On the brink of a full-scale trade war with the EU, China is panicking and offering deals to German carmakers in an attempt to bring things back from the brink.
The world’s second-largest economy proposed reducing the existing 15% tariff on large-engine cars imported from EU countries to persuade Germany to let the EU cancel the 38.1% tariff on Chinese electric vehicles announced last week. Burundi The report quoted people familiar with the matter.
Chinese Commerce Minister Wang Wentao proposed the deal during a meeting with his German counterpart Robert Habeck in Beijing over the weekend, according to a person familiar with the matter. Burundi. It’s unclear whether the incentive, which would greatly benefit German carmakers, will change the EU’s stance, but it could persuade Germany to use its influence as the bloc’s largest economy before tariffs are scheduled for July 4. Terms may be changed before taking effect.
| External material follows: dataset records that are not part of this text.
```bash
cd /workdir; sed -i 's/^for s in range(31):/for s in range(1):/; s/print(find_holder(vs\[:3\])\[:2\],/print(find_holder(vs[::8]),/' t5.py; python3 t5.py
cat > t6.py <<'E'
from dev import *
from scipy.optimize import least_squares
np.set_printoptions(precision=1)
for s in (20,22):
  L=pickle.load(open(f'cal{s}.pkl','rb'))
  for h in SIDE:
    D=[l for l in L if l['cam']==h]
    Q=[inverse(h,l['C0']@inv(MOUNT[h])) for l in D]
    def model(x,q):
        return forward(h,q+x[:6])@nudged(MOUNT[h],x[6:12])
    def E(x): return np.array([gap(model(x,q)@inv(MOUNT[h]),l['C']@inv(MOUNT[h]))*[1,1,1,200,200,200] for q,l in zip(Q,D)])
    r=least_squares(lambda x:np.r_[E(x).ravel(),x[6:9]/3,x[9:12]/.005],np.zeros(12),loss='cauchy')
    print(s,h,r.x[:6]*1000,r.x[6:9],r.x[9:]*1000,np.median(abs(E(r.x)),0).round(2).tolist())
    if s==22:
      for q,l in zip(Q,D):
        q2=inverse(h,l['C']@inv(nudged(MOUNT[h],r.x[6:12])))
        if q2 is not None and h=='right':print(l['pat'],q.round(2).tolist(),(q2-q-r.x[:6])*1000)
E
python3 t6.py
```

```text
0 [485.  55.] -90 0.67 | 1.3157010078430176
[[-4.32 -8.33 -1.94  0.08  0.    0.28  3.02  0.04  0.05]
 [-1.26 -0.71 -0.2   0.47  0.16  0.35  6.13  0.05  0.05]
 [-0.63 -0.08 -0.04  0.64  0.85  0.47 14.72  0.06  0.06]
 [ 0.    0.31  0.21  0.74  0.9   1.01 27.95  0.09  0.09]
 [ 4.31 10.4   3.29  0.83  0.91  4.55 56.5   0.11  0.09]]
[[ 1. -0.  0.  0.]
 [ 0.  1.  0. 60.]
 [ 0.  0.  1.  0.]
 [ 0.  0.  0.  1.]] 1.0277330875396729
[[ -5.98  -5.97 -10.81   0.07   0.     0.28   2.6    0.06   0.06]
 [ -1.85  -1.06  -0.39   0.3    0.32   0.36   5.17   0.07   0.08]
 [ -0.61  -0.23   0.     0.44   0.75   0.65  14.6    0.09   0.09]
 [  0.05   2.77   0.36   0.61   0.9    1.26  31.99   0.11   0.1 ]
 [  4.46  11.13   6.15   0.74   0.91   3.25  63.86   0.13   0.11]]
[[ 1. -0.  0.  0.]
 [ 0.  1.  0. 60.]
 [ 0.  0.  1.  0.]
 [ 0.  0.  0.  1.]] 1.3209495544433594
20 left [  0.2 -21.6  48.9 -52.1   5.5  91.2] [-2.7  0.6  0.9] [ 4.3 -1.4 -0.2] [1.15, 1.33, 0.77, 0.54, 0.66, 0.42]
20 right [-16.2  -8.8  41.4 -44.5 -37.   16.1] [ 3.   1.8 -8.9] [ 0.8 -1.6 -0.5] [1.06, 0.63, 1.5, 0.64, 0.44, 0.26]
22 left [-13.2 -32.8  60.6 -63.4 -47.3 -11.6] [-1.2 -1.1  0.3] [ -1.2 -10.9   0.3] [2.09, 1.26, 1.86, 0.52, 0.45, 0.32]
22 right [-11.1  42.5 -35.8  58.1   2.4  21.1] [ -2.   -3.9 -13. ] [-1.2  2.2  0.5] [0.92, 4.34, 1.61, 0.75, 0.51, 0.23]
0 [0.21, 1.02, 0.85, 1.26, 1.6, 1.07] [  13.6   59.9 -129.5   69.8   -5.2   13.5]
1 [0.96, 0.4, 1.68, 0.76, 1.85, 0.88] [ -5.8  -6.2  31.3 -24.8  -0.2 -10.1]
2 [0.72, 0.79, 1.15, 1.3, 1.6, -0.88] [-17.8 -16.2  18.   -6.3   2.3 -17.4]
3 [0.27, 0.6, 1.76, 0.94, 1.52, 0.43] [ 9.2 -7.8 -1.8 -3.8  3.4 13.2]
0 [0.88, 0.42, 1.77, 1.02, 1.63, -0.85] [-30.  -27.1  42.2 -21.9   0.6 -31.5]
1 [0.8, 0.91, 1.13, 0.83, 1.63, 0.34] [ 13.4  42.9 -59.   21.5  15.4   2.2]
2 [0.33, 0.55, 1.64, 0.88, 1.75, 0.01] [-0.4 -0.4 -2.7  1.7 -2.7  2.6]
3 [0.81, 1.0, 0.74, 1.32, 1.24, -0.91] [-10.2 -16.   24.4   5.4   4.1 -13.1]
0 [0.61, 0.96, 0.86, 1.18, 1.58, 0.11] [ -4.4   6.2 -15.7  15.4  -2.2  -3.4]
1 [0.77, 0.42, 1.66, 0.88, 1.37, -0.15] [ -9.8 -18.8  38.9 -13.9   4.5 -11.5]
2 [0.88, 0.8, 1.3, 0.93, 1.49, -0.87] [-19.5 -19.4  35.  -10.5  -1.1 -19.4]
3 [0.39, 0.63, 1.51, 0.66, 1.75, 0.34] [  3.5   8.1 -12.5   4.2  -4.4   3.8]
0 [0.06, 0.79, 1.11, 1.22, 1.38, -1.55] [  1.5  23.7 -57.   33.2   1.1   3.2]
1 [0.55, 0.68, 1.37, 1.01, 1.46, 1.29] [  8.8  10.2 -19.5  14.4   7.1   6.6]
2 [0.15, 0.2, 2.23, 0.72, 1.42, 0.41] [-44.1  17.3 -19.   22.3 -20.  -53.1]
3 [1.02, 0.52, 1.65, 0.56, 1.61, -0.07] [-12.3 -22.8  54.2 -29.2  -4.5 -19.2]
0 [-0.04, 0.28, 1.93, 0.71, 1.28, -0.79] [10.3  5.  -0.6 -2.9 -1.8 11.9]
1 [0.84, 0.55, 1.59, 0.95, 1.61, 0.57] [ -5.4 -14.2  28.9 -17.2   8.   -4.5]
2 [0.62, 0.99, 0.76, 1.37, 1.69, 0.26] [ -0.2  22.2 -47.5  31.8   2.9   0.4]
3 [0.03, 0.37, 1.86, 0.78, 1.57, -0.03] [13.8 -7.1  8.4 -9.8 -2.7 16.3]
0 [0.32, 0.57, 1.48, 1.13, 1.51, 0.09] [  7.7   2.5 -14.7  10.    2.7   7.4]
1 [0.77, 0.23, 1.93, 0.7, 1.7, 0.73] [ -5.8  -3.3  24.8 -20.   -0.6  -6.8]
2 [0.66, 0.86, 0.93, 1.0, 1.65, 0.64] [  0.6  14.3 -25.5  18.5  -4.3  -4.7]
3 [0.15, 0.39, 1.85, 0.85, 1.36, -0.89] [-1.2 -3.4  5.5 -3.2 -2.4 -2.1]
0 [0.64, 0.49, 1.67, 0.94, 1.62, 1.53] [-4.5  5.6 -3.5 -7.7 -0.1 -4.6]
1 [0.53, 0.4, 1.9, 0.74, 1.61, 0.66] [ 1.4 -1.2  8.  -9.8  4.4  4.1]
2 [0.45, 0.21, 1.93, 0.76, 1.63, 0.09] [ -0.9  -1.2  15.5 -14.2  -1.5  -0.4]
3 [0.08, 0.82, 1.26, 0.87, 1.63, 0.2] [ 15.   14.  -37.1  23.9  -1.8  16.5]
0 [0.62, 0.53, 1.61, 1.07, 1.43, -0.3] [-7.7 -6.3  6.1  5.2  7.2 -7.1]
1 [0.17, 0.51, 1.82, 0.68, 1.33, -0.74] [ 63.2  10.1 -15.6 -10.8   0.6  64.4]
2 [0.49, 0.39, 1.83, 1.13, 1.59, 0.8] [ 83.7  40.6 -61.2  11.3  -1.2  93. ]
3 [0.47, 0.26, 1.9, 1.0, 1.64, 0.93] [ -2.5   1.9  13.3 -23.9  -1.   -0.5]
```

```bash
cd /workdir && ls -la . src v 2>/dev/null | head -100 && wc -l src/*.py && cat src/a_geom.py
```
China’s incentives contrast with the knee-jerk reaction to last week’s announcement of EU tariffs. China announced an anti-dumping investigation into pork imports from the EU after the EU voted to impose tariffs of up to 38.1% on Chinese-made cars produced by some of the country’s largest carmakers. Chinese customs data shows that last year, more than half of the pork imported by China, the world’s largest pork consumer, came from the EU. China has also threatened to increase tariffs on large-engine cars to as much as 25%, which would directly impact German carmakers.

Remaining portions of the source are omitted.